To develop and validate a composite score based on clinically meaningful events (CMEs) for the opioid-related symptom distress scale (OR-SDS) that would be appropriate for use in postoperative clinical trials. Secondary analysis of data from 2 multi-site Phase III randomized clinical safety trials: a general surgery trial (N = 1,050) and a coronary artery bypass graft surgery trial (N = 1,636). Validating measures include daily opioid consumption and physician and patient global evaluations of study medication.

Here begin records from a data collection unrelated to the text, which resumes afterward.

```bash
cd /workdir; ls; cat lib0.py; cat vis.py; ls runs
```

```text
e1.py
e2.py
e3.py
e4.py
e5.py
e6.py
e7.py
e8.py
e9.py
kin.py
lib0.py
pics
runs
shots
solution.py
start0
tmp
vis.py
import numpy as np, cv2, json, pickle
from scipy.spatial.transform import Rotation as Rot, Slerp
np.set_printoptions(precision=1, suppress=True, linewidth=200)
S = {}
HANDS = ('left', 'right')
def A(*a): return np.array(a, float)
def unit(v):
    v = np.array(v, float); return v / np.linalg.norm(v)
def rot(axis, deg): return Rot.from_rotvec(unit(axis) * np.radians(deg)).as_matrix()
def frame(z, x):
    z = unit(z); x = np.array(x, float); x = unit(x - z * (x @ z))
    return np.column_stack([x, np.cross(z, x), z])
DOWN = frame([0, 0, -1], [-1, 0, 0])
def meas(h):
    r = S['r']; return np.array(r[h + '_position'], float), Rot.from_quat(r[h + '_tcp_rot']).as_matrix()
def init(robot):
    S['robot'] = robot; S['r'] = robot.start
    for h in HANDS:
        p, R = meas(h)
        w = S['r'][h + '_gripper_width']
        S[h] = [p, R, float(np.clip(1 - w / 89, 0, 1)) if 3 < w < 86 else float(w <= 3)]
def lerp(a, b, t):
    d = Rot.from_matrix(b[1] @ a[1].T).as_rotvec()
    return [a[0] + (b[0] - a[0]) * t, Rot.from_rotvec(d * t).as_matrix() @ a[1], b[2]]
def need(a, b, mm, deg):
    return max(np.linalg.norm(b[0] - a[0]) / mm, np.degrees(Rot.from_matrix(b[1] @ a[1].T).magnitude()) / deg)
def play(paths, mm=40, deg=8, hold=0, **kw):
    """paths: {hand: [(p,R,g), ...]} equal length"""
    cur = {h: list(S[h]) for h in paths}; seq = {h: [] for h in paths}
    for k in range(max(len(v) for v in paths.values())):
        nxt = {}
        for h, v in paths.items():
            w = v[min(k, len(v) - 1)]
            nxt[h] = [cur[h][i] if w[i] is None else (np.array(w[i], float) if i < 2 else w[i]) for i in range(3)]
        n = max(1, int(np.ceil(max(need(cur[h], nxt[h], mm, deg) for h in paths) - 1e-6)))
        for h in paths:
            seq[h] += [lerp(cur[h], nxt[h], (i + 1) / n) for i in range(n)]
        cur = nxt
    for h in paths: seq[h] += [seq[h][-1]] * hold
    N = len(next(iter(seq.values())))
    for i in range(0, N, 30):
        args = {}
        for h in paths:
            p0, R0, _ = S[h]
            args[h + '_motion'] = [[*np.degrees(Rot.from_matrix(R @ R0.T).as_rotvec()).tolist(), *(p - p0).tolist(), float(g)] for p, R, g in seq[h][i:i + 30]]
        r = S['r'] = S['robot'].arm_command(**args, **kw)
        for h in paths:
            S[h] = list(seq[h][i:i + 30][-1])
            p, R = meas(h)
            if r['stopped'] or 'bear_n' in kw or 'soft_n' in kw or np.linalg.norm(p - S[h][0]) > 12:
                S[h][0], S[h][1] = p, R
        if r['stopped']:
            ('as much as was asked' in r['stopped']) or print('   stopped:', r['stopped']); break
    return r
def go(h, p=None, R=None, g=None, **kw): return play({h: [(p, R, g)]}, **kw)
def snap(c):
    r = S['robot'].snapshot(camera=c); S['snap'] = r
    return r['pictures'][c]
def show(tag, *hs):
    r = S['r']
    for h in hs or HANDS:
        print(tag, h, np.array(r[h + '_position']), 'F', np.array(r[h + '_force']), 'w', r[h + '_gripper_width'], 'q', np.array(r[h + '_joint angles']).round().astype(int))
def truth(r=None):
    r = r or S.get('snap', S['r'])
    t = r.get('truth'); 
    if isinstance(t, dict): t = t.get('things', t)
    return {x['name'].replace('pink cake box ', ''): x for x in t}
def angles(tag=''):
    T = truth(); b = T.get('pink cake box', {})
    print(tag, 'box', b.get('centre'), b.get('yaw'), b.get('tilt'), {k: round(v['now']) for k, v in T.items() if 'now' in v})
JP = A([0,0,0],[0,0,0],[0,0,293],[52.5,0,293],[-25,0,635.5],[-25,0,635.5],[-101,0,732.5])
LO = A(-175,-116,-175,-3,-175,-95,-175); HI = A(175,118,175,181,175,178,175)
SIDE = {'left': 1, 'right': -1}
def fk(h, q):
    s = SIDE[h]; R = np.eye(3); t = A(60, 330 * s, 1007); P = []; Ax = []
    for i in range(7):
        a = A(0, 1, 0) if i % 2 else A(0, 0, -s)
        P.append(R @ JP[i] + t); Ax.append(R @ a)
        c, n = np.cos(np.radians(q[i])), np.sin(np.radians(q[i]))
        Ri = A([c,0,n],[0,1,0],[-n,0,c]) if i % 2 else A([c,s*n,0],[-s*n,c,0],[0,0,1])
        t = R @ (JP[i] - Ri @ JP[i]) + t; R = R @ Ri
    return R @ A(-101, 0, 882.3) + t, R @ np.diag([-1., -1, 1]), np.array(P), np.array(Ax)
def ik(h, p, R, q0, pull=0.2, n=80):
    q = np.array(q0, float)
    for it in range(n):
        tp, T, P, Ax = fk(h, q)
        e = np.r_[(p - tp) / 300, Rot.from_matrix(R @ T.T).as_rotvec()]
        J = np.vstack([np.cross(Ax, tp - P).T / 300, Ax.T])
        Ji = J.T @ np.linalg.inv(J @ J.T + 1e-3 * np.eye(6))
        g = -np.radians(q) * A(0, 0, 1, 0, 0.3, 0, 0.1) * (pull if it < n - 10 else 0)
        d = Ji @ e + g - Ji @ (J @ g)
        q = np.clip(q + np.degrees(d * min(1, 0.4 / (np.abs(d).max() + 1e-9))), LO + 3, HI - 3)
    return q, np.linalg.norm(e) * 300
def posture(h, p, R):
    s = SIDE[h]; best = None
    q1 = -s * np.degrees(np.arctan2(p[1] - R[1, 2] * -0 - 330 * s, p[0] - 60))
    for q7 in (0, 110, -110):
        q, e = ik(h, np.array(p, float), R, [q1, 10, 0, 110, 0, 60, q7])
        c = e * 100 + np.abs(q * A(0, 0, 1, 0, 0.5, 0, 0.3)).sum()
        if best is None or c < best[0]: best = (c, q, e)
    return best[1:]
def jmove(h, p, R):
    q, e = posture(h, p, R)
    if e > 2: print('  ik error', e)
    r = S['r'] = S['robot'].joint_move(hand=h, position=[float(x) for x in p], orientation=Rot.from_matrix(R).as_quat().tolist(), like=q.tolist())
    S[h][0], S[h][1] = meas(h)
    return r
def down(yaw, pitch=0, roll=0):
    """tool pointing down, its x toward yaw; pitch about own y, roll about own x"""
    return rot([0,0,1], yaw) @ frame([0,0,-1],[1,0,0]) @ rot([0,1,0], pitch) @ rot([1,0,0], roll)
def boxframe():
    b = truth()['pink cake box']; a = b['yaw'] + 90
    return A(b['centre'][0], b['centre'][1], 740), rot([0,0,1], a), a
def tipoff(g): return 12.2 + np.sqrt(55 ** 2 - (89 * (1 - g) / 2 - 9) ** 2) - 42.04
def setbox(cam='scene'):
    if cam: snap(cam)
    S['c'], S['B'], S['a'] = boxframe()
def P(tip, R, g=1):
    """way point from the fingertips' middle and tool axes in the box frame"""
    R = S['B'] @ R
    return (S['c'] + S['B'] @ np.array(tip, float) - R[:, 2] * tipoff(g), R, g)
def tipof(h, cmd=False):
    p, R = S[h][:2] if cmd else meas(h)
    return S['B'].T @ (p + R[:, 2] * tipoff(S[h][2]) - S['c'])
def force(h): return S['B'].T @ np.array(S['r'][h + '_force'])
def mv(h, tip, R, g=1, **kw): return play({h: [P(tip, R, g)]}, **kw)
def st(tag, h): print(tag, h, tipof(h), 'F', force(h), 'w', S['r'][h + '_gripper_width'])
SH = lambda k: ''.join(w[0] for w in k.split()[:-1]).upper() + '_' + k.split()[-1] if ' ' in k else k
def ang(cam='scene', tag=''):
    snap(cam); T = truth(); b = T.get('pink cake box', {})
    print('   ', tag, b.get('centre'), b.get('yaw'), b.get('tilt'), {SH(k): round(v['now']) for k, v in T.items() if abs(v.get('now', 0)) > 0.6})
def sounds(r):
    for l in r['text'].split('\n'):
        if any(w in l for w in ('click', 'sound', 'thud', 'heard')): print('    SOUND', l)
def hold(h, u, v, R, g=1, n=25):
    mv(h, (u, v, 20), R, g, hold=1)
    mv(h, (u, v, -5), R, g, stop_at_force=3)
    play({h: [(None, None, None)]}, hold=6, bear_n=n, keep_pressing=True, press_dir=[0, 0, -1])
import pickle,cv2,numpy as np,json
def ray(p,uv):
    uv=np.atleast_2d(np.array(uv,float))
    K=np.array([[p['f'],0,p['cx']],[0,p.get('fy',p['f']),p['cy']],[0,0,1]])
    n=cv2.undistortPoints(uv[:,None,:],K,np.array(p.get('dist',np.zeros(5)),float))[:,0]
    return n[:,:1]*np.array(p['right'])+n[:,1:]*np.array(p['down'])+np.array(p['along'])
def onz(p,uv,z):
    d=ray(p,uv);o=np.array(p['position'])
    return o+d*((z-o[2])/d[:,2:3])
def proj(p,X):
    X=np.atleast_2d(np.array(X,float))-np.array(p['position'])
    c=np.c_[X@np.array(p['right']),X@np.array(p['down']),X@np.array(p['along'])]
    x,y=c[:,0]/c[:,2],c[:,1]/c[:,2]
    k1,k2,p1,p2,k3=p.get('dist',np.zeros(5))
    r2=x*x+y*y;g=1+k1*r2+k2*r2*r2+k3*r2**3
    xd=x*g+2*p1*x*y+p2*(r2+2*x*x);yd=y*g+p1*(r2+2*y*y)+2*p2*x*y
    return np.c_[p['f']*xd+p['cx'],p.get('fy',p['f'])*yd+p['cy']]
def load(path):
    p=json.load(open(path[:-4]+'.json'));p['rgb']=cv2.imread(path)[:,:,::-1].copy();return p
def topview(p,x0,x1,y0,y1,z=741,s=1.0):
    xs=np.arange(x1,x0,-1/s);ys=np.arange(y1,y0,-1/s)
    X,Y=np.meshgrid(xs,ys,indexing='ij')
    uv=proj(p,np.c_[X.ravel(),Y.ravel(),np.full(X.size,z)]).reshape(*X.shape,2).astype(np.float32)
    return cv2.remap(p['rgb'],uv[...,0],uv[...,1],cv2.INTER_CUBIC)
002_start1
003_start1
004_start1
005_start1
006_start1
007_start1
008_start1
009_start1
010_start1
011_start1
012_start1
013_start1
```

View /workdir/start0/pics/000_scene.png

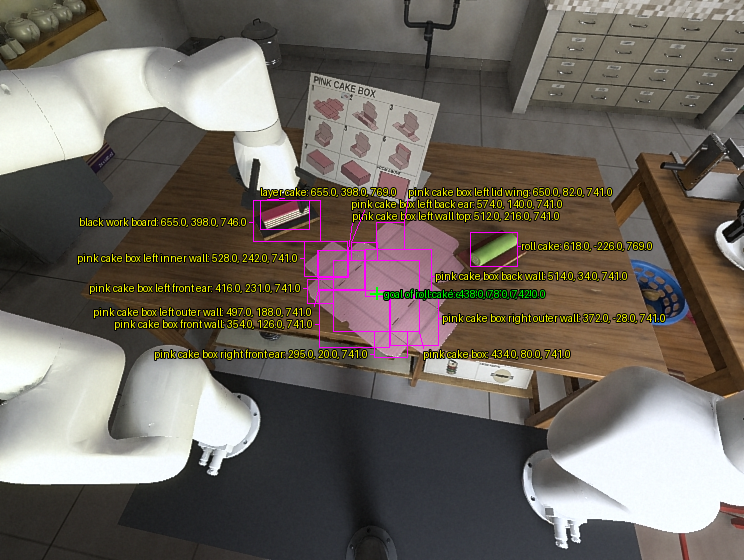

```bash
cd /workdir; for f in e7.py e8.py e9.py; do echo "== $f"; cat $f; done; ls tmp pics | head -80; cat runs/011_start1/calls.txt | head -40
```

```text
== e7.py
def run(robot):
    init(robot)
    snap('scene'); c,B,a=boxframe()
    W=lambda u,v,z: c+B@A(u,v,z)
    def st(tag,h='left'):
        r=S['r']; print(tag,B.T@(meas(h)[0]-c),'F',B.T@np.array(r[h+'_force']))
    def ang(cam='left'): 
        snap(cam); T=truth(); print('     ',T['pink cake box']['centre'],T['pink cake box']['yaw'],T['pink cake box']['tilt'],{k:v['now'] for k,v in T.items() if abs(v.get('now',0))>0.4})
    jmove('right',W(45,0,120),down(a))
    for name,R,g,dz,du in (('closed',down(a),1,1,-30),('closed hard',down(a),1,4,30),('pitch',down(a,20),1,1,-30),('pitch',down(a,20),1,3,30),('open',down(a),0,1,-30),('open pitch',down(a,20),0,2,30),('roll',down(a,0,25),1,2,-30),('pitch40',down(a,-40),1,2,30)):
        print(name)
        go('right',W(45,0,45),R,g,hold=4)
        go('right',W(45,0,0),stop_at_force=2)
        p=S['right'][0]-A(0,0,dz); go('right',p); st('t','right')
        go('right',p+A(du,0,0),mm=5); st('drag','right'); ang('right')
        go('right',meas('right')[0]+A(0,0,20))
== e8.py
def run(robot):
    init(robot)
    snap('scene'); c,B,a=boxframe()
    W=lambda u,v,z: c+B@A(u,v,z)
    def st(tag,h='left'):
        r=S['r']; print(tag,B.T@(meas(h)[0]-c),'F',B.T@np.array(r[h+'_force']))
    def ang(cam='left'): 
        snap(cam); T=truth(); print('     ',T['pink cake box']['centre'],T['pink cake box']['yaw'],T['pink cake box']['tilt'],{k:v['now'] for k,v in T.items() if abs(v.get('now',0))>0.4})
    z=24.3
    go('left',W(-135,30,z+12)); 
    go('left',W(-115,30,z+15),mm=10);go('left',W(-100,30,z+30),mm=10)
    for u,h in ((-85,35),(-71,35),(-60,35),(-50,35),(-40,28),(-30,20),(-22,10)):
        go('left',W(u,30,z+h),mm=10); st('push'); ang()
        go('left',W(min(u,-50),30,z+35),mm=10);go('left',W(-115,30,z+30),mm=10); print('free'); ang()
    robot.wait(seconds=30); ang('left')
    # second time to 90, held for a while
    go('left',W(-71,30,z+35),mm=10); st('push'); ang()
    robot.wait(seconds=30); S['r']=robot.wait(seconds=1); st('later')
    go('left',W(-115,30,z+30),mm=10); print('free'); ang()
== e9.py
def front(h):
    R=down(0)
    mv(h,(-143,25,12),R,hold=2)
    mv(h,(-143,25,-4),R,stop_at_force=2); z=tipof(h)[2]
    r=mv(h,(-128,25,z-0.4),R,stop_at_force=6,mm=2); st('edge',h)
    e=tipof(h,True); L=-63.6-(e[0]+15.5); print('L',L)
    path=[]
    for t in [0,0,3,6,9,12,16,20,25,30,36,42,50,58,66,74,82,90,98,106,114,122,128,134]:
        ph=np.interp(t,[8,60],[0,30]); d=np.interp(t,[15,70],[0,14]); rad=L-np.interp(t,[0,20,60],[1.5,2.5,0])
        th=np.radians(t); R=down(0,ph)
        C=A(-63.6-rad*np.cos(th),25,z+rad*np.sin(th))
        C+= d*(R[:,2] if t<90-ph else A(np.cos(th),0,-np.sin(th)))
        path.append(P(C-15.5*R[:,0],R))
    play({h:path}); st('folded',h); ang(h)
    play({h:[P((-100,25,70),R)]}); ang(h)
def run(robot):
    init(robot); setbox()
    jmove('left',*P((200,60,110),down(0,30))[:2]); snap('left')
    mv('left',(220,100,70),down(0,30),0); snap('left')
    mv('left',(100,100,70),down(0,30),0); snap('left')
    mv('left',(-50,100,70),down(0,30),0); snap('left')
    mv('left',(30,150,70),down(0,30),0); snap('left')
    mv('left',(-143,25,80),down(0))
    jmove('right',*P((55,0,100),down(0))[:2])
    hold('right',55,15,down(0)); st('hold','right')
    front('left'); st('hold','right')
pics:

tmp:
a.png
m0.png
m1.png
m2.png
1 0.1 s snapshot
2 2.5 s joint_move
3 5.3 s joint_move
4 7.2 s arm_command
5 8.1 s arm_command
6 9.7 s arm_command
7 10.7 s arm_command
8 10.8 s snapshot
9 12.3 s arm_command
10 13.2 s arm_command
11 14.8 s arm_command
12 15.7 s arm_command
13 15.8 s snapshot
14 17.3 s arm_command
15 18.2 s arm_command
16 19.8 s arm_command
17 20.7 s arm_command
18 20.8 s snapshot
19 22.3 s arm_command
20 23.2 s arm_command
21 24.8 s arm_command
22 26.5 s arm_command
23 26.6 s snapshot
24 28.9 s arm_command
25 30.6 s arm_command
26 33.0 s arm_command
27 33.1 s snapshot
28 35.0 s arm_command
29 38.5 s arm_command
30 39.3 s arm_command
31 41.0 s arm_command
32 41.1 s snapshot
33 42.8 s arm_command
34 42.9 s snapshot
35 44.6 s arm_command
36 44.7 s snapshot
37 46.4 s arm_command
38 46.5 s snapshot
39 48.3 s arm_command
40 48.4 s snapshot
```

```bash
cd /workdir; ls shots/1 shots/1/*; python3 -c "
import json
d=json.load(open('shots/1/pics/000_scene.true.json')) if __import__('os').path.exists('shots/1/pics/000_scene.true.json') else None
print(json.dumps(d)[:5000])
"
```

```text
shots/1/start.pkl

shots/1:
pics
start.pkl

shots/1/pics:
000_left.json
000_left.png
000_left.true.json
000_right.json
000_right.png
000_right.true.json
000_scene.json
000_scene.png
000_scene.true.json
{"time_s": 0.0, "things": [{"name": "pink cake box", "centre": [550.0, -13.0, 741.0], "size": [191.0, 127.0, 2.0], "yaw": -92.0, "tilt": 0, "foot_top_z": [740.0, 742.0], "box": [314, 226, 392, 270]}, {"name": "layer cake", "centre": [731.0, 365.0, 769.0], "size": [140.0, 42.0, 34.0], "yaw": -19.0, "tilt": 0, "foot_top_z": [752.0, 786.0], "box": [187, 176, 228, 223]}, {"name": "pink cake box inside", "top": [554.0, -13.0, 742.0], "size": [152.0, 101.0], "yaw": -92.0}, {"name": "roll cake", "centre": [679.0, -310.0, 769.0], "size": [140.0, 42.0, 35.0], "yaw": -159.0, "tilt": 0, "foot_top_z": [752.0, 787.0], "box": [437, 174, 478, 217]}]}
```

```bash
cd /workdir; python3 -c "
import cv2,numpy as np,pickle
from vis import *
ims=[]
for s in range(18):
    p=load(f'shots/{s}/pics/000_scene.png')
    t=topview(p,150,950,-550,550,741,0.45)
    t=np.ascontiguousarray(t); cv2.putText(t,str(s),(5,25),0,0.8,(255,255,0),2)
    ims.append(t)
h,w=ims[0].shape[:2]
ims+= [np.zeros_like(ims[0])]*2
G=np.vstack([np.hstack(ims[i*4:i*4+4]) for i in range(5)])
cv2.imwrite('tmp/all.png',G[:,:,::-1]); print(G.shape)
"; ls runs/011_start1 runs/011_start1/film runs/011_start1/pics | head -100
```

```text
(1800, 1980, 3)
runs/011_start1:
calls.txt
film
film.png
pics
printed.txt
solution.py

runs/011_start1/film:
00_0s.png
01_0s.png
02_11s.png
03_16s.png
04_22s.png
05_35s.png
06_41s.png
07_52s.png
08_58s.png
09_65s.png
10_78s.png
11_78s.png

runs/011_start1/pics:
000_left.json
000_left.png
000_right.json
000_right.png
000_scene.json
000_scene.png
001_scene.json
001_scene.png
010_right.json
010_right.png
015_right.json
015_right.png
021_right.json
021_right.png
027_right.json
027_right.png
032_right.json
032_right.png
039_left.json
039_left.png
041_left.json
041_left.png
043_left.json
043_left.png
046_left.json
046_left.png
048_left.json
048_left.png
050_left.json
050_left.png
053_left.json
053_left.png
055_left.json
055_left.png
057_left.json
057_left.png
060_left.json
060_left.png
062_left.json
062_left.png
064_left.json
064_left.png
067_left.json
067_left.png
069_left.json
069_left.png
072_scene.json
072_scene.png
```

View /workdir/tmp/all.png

We empirically defined CMEs for each symptom, using factor analysis and an area under the receiver-operating characteristic analysis of the severity and frequency items of the OR-SDS. Construct validity was examined by testing hypotheses of relationships between composite CME scores and opioid consumption and physician and patient evaluations of study medication. Hypotheses supporting the construct validity of the CME-based composite score were confirmed. Significant associations were found between higher numbers of CMEs with greater opioid consumption and lower likelihood of a positive evaluation of the study medication. The OR-SDS CME-based composite score demonstrates evidence of construct validity and appears appropriate for use in evaluating patients' opioid-related side effect burden in future postoperative clinical trials.